- From: Bruce Lilly <blilly@erols.com>
- Date: Fri, 27 May 2005 18:07:51 -0400
- To: uri@w3.org
- Cc: "Robert Buck" <Robert.Buck@mathworks.com>
On Fri May 27 2005 15:39, Robert Buck wrote:
>
> You indicated that "scheme://" was legal syntax.
>
> Using the regular expression cited in the text of the spec on this uri
> produces:
>
> {scheme,undefined,undefined,undefined,undefined}
>
> which when you run through the recomposition algorithm cited results in:
>
> scheme:
>
> which is somewhat different from the input. Then is "scheme:" and
> "scheme://" equivalent?
The short answer is "maybe". The long answer:
Technically, the "//" delimits "authority path-abempty" and differentiates
that "hier-part" from other types of path-* components. In this particular
case as both authority and path-abempty are null, there isn't anything to
delimit. In "scheme:", there is no hier-part, there is path-empty.
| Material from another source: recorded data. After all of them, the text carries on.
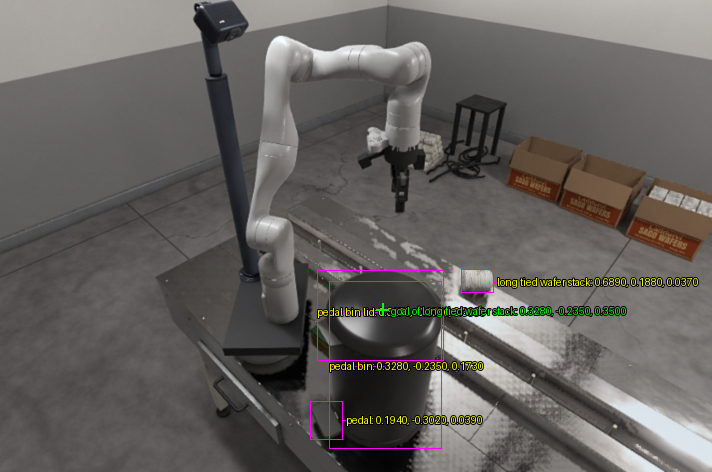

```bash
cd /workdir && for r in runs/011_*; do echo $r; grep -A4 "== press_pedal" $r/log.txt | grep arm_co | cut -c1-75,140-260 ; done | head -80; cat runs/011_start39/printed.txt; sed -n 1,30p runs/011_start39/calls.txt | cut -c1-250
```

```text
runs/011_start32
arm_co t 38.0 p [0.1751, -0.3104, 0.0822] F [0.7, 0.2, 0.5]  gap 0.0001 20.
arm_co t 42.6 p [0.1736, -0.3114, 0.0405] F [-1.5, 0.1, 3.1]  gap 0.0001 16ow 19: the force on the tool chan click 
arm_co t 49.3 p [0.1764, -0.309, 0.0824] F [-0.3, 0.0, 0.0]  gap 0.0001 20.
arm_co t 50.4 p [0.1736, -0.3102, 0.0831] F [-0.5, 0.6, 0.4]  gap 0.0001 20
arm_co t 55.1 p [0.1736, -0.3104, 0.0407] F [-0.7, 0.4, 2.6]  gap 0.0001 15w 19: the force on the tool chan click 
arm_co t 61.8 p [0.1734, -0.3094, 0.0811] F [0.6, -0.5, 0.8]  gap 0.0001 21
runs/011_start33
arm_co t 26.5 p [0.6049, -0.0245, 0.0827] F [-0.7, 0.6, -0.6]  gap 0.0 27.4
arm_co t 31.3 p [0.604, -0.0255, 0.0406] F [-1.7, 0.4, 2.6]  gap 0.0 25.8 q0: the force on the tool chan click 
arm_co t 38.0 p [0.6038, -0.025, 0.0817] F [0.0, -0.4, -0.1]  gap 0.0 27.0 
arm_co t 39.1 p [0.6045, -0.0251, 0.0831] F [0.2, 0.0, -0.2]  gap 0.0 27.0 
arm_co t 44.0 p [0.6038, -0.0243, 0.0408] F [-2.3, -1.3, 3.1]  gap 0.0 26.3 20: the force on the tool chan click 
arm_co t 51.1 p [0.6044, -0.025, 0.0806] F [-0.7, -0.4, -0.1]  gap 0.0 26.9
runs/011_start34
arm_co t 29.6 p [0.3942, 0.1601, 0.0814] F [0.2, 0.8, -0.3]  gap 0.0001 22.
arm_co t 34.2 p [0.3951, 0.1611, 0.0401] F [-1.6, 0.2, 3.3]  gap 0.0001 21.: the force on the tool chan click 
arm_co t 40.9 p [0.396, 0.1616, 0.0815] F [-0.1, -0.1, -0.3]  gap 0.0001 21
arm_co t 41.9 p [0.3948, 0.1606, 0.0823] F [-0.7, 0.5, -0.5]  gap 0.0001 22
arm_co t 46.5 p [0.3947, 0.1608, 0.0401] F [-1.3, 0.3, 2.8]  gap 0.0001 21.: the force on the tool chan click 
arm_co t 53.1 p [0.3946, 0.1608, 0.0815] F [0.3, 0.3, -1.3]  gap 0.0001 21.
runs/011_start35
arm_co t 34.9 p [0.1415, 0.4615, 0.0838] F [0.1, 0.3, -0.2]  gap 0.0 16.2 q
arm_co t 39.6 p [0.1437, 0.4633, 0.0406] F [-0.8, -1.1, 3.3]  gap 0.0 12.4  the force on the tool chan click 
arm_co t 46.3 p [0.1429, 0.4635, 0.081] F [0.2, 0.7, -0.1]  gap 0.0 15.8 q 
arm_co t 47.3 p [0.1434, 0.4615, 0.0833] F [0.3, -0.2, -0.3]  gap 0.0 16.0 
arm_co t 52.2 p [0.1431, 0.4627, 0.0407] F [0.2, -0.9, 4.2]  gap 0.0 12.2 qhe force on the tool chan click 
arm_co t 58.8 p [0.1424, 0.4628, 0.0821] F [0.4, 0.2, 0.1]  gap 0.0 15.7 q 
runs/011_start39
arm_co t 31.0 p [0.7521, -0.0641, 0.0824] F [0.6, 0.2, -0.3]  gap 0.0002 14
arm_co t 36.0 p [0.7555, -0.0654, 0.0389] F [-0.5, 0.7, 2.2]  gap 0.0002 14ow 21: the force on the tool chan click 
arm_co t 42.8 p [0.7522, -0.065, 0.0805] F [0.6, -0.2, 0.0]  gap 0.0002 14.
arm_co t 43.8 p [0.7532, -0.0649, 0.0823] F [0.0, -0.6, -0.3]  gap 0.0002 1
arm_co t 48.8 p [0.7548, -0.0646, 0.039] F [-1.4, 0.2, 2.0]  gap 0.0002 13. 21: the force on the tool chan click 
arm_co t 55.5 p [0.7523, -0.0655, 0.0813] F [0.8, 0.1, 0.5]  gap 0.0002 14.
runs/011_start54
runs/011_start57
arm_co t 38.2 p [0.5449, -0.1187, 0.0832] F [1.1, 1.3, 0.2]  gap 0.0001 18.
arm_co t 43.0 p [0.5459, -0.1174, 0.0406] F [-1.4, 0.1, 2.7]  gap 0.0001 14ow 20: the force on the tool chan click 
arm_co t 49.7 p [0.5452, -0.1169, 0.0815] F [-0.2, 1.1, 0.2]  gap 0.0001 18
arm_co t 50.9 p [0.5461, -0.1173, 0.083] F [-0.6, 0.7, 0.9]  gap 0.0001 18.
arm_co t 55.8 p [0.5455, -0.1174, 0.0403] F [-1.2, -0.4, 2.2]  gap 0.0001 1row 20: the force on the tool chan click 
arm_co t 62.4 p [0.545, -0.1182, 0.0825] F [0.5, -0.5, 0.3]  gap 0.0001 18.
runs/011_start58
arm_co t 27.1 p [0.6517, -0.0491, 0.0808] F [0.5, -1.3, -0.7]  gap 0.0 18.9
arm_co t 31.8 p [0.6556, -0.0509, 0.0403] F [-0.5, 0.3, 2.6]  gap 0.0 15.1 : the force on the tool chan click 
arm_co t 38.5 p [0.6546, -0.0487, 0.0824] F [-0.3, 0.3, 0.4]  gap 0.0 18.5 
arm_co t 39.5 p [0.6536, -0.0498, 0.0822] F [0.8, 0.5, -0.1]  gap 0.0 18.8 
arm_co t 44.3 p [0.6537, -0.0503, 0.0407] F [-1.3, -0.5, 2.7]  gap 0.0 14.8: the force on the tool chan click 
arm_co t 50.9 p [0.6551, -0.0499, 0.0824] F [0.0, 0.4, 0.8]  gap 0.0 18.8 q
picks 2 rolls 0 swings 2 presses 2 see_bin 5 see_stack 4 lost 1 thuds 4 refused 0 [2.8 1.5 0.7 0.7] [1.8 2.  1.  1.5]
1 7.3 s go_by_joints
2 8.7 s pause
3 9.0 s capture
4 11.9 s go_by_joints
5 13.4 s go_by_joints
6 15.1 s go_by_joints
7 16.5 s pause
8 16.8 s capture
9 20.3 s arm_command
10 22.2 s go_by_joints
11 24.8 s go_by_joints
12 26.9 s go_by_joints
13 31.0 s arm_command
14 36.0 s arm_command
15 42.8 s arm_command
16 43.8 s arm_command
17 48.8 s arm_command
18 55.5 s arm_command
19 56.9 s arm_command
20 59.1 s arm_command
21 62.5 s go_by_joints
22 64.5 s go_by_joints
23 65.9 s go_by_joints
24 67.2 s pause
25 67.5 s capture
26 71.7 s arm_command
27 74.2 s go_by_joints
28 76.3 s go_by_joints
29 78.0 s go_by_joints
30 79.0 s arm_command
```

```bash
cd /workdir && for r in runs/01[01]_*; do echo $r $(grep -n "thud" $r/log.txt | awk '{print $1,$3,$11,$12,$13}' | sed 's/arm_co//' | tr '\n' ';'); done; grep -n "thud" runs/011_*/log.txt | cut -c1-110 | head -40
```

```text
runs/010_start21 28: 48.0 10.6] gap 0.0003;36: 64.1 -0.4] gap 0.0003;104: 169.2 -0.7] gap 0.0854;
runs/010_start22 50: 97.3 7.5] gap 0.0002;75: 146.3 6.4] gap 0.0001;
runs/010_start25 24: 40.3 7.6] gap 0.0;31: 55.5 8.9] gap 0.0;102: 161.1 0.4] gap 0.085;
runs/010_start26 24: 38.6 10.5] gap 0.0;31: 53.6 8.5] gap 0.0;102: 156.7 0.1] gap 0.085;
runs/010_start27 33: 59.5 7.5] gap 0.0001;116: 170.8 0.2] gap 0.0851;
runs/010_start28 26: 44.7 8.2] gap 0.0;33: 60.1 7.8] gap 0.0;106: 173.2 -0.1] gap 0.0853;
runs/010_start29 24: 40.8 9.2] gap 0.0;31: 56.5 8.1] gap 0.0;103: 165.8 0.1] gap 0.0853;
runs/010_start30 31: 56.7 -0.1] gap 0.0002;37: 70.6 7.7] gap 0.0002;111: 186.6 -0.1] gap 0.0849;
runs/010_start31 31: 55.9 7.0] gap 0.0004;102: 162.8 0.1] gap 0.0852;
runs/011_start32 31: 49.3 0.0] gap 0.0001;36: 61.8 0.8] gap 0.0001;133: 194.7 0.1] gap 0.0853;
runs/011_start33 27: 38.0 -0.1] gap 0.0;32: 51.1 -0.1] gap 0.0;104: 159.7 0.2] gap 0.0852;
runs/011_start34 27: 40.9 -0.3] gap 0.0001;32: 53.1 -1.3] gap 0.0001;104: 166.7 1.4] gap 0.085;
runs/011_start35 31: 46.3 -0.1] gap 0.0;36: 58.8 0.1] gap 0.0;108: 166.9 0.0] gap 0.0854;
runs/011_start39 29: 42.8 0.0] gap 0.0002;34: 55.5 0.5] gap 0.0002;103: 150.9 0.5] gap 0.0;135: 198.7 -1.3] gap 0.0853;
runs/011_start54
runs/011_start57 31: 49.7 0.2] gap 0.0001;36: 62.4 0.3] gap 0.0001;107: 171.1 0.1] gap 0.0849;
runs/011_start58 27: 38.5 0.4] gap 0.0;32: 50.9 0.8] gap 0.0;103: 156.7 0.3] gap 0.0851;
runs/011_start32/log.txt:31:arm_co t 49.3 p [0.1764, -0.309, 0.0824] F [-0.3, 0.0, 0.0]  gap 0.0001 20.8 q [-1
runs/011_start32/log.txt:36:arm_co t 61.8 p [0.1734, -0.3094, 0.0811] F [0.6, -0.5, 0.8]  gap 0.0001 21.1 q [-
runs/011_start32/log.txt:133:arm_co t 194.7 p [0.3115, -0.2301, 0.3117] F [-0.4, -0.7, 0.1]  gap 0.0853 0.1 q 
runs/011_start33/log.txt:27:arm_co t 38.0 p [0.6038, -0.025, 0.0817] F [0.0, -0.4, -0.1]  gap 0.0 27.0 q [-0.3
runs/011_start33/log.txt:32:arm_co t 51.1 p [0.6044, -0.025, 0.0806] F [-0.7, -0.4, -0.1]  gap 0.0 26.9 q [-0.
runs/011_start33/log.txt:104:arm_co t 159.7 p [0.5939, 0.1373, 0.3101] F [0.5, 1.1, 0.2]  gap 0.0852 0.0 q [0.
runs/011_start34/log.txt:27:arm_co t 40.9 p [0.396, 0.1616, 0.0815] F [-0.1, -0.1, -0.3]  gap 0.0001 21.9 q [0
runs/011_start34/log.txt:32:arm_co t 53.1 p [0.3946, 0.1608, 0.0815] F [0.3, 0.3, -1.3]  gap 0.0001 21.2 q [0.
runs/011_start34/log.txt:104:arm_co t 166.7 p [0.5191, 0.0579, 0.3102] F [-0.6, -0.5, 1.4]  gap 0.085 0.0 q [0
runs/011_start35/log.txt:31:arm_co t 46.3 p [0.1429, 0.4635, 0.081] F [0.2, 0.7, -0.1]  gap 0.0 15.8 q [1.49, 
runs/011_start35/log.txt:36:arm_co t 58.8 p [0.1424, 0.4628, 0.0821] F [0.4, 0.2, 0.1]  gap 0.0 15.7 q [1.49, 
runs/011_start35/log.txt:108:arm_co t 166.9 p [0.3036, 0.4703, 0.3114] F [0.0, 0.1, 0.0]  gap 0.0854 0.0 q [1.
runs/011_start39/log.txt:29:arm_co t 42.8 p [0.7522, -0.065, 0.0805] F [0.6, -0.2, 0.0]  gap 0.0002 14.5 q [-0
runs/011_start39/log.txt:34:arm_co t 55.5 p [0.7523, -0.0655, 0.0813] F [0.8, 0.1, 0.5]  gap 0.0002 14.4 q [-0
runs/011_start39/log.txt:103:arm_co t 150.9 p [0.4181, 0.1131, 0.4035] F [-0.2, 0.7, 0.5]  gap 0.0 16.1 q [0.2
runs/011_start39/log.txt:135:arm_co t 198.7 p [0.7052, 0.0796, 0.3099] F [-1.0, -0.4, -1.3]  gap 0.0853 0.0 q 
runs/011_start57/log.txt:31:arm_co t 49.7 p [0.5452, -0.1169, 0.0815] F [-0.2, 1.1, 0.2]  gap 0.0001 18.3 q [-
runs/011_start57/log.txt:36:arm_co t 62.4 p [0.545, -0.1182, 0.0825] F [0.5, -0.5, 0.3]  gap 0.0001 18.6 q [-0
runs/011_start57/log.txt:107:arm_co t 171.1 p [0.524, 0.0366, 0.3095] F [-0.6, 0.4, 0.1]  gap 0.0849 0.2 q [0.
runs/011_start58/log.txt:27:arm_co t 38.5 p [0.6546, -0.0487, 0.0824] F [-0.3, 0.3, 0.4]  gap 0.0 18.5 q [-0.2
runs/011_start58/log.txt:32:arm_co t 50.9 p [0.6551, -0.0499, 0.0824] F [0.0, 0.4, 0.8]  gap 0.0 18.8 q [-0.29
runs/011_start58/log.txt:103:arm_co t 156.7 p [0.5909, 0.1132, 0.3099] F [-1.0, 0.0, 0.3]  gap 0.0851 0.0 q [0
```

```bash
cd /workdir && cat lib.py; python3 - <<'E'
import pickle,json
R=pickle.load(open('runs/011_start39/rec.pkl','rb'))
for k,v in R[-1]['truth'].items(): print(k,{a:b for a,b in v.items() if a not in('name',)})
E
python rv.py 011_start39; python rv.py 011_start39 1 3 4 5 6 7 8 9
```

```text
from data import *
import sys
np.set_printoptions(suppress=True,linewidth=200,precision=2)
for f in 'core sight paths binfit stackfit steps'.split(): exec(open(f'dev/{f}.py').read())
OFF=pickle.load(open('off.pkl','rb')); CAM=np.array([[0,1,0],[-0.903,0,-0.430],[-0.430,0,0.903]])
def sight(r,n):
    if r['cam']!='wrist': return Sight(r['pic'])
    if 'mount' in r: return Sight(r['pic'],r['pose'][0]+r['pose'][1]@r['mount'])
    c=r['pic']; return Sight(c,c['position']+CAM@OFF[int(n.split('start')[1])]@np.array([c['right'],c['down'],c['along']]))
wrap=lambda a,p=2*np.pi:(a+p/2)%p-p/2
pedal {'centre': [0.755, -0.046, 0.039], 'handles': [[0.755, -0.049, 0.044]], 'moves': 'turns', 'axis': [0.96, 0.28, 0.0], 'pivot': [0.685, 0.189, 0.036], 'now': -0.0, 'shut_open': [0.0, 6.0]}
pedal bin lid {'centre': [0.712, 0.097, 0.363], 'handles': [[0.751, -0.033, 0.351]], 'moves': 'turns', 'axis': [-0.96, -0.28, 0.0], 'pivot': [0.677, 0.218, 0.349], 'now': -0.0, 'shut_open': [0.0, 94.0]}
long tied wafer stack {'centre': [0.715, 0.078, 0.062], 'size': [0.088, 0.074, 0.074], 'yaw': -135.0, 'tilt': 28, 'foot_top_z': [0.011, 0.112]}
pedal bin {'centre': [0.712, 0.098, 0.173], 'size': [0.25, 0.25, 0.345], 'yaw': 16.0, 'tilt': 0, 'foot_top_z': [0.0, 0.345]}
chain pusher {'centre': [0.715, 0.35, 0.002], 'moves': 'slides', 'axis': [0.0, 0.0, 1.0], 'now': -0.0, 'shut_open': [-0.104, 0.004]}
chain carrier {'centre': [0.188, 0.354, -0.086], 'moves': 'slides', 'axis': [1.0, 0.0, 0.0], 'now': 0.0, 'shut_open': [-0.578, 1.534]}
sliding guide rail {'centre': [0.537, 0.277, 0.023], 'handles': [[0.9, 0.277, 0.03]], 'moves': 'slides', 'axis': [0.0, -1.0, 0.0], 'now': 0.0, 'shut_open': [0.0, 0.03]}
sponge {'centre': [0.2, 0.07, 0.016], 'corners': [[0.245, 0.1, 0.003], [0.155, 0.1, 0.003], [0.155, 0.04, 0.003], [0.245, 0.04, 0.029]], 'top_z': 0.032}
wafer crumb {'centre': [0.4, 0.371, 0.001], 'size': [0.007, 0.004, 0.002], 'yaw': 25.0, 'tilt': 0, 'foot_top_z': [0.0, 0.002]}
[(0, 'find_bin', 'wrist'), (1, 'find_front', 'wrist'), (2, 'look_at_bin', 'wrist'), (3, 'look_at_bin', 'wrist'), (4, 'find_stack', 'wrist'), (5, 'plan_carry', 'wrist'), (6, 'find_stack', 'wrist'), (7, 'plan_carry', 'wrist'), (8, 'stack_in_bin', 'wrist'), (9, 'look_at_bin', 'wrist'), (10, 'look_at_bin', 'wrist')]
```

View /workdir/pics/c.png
The
former has a mandatory "host" in authority, which happens to be empty
(normally it would be a domain name.
Semantically (which is what your question boils down to), there is a
difference between a host with an empty name and an empty path with no
host, inasmuch as the former specifies a host and the latter does not.
John Cowan reported that Mozilla treats the two differently; Konqueror
treats them as the same (it rewrites "about://" to "about:"). So at
best it's a gray area where there exist implementation differences.